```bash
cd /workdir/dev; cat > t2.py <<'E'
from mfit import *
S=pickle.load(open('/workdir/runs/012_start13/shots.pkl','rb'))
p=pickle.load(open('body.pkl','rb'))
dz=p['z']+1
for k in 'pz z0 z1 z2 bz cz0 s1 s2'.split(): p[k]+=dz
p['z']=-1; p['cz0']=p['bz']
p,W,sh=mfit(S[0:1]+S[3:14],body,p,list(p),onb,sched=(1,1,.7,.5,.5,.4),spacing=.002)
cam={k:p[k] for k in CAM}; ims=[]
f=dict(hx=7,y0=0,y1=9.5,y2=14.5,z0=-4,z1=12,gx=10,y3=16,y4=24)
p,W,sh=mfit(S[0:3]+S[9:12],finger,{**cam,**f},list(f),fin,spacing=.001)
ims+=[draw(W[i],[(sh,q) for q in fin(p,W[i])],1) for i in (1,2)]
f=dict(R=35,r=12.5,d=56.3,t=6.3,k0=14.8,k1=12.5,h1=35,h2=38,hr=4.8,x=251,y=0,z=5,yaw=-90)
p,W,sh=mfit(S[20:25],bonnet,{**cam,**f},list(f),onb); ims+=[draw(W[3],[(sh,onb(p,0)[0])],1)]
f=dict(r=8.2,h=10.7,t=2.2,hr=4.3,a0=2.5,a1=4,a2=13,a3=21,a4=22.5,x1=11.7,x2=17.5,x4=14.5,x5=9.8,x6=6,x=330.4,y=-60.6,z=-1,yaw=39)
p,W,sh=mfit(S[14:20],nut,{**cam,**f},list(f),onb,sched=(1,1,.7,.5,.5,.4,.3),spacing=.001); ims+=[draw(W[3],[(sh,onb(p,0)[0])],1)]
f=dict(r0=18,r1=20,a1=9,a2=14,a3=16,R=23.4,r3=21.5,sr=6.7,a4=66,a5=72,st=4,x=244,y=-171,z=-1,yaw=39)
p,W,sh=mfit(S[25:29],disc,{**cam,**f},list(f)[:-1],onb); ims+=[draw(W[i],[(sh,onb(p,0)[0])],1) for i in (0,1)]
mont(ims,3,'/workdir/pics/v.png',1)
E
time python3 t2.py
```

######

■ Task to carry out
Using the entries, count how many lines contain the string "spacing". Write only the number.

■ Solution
3